@medealady wrote:

The sad outcome will be various factions will point the finger at the other for this atrocity.  How much have the Remain theats fuelled the fire of fear? The threatening emergency Budget? With each threat comes a counter threat as with a 2 horse race each side attempts to out-threaten the other.  Whilst we the 'common' people try and make sense of fact from fiction.  The 'powers that be' consider not the equivalent of the lone gunman, isolated, unhinged maybe drinking and the rest driven to distraction by a feeling of hopelessness. The people probably didnt also expect the Party of Power to bully to such an extent in such a one sided manner, enlist cross party support and state what they could and would do if voters dared to disagree.

 

The best outcome would be for the last days pre referendum for both sides to only deal in hard facts and admit everthing else that is a guesstimate.

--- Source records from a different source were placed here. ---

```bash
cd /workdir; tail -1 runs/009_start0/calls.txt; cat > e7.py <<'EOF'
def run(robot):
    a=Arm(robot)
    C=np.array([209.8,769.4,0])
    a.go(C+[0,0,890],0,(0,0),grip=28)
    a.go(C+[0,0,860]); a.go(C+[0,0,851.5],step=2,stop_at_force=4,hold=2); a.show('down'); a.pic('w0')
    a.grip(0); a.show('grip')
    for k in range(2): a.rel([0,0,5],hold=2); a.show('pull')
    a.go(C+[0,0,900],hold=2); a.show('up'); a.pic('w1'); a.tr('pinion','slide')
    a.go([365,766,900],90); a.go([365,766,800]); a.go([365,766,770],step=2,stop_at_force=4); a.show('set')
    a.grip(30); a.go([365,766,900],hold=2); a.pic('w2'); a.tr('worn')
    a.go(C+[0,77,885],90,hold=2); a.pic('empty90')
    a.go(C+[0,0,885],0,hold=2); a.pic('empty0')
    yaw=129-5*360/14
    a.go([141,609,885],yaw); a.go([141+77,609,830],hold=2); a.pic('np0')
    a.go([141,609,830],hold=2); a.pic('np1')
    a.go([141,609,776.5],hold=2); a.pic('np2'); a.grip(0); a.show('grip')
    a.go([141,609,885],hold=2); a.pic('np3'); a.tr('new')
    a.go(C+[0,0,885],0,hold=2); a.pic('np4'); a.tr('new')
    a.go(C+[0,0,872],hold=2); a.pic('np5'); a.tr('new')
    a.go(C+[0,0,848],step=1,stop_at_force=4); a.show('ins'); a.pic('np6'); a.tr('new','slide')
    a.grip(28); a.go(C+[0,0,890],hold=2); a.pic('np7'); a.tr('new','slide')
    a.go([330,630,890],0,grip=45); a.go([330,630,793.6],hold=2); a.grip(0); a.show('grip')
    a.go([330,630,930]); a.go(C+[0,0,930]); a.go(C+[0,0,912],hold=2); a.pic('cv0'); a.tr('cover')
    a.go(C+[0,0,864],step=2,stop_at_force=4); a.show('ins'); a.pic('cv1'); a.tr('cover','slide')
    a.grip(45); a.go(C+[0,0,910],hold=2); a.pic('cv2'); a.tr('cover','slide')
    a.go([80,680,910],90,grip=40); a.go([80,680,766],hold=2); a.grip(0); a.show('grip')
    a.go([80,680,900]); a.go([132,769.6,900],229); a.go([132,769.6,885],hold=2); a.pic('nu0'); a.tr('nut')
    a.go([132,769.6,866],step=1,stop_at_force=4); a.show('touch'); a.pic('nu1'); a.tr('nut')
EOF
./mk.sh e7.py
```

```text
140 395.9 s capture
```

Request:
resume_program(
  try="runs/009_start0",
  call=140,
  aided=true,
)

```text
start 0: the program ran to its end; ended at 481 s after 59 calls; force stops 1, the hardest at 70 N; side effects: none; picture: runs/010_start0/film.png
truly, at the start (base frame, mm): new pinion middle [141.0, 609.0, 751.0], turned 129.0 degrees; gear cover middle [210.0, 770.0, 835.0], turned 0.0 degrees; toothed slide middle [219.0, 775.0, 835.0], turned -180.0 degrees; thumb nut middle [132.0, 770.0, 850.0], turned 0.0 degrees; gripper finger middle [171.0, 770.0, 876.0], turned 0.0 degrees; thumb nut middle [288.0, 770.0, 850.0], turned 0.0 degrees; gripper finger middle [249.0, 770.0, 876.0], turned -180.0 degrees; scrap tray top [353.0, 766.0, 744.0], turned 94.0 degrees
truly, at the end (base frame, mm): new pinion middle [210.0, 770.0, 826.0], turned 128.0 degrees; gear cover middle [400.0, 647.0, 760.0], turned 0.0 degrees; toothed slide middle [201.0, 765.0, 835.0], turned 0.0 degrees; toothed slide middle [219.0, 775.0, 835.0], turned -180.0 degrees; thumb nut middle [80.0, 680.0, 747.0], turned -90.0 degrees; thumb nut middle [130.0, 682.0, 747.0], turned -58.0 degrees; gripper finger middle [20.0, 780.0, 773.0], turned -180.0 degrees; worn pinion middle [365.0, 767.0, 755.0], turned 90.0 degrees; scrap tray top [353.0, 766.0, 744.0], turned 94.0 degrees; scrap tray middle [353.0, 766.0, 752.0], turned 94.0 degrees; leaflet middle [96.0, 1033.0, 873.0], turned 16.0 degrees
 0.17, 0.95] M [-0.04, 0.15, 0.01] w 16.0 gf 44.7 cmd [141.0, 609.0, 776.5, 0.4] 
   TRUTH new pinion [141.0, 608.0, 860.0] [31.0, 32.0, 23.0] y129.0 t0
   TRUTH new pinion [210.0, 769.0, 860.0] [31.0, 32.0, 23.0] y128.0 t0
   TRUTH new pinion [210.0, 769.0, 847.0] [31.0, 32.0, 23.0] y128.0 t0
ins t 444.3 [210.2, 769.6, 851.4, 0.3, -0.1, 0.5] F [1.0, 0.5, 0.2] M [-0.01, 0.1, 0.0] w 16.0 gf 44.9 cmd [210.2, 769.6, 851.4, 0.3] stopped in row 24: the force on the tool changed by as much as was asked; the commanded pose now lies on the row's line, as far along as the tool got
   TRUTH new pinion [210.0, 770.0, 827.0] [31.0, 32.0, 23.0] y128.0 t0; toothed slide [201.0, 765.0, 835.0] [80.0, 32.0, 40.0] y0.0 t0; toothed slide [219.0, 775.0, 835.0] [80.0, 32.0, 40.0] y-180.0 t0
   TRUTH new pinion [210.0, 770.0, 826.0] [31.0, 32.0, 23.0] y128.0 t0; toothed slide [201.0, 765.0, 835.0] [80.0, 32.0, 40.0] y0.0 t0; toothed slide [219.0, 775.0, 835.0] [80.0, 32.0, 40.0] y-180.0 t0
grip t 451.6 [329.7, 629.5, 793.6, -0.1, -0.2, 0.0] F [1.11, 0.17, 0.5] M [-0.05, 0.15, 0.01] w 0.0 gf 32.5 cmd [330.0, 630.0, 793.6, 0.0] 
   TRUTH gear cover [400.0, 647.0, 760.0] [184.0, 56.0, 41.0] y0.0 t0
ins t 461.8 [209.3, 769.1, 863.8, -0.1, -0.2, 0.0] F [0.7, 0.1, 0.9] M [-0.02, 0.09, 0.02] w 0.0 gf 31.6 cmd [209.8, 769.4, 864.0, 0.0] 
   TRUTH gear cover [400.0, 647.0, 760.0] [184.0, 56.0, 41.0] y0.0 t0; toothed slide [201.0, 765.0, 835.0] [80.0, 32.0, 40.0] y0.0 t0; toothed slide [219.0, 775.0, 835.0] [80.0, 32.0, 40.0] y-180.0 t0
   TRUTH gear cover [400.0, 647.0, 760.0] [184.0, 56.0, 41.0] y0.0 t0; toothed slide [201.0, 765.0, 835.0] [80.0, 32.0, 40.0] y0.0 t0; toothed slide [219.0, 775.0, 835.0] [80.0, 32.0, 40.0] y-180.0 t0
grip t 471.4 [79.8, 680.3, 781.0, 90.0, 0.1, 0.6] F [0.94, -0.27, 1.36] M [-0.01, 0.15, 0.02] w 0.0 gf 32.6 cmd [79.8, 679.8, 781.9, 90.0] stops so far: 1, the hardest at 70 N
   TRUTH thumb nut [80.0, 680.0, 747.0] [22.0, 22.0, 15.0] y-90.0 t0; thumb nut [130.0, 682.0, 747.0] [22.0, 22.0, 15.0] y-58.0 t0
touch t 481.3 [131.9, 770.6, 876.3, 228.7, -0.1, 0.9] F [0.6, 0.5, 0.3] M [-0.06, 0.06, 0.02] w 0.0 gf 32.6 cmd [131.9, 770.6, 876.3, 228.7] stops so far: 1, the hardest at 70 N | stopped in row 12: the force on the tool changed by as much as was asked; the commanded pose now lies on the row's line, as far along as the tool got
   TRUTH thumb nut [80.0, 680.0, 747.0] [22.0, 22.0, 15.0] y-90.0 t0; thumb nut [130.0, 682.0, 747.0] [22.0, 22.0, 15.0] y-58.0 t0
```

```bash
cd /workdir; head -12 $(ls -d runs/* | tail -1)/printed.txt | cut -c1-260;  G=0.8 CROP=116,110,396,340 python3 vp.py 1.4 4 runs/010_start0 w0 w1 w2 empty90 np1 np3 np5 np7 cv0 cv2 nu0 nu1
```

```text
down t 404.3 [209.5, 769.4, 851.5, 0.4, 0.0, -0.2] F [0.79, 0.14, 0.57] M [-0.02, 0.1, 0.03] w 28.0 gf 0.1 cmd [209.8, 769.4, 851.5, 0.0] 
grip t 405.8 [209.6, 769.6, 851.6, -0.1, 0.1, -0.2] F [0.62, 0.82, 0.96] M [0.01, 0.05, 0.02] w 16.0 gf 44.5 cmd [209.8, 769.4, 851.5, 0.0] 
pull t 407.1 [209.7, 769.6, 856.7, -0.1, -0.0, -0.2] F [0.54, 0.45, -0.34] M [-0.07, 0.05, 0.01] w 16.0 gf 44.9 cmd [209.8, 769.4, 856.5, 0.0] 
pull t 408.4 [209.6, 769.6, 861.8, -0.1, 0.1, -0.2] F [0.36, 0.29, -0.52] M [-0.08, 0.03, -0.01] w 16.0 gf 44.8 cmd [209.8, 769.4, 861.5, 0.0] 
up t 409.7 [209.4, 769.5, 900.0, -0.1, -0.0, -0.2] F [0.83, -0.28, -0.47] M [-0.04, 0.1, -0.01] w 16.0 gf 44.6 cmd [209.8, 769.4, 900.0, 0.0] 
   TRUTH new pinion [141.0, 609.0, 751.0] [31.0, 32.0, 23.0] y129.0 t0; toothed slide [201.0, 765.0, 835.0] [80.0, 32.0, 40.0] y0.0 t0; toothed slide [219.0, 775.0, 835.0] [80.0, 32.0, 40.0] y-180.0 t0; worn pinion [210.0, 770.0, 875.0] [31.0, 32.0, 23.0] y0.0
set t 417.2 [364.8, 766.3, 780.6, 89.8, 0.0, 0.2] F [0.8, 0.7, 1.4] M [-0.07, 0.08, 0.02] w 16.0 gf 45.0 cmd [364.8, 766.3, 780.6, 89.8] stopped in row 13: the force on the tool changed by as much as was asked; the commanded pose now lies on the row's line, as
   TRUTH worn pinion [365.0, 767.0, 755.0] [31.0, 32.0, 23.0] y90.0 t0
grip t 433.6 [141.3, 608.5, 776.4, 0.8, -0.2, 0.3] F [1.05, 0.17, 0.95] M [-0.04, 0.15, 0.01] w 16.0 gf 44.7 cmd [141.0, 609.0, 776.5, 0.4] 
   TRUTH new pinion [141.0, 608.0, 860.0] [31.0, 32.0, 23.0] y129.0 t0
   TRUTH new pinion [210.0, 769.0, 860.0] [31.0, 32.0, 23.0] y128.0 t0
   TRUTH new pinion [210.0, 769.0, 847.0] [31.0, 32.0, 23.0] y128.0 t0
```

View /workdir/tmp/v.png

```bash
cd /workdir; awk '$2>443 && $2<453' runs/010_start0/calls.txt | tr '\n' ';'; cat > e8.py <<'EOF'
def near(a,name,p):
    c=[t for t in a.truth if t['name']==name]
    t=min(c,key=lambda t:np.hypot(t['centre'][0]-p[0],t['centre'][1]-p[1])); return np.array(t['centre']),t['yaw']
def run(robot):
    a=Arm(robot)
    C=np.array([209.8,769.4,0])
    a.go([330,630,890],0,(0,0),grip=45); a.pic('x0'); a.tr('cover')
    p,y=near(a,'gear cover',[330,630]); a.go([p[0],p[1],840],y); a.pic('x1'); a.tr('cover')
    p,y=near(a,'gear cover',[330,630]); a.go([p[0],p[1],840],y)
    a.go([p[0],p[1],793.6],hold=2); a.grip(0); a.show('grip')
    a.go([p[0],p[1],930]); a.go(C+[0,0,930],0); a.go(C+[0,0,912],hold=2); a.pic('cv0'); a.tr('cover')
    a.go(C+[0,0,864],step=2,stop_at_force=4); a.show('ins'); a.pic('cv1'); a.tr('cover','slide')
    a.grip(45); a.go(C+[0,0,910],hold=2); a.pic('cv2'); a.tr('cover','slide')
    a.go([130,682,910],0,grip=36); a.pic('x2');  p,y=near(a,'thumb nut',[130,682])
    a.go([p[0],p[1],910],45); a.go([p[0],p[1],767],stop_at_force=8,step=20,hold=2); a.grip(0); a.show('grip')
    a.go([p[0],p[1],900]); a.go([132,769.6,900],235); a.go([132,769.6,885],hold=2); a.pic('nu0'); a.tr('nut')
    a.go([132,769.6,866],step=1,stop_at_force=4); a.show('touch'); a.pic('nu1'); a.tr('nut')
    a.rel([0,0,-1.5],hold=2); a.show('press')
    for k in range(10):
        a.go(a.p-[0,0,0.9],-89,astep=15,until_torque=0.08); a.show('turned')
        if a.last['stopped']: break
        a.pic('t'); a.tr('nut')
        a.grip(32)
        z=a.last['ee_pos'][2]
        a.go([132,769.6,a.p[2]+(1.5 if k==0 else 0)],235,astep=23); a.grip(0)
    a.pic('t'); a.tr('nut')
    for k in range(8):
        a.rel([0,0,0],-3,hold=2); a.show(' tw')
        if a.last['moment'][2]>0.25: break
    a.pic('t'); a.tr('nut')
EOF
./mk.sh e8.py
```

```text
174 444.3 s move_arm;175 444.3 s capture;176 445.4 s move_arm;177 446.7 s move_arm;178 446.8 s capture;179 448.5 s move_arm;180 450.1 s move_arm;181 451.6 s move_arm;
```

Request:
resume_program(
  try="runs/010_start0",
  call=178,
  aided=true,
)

In the 70's we voted for a Common Market/Agricultural Policy and what we ended up with should be the lesson as to what the future holds when idle hands need to justify their existance. 

 


It did not take long for your words to be proven correct,

we could all guess at the murderers motives and claim to know the cause,

it could be that farage standing in front of a poster pushed mair over the edge, 

or it could be the constant threats from the remain camp,

maybe it has something to do with mair struggling to find real employment when his voluntary work ended,

it could be that he blames labour and their wars and open door policy for the suffering we now see in other countries and on a smaller scale right here, point being i doubt even mair really knows why he did what he did.

to try and twist this to be anyone fault but mair's is childish, but desperate people say desperate things.

Proven by the responses from the remain camp.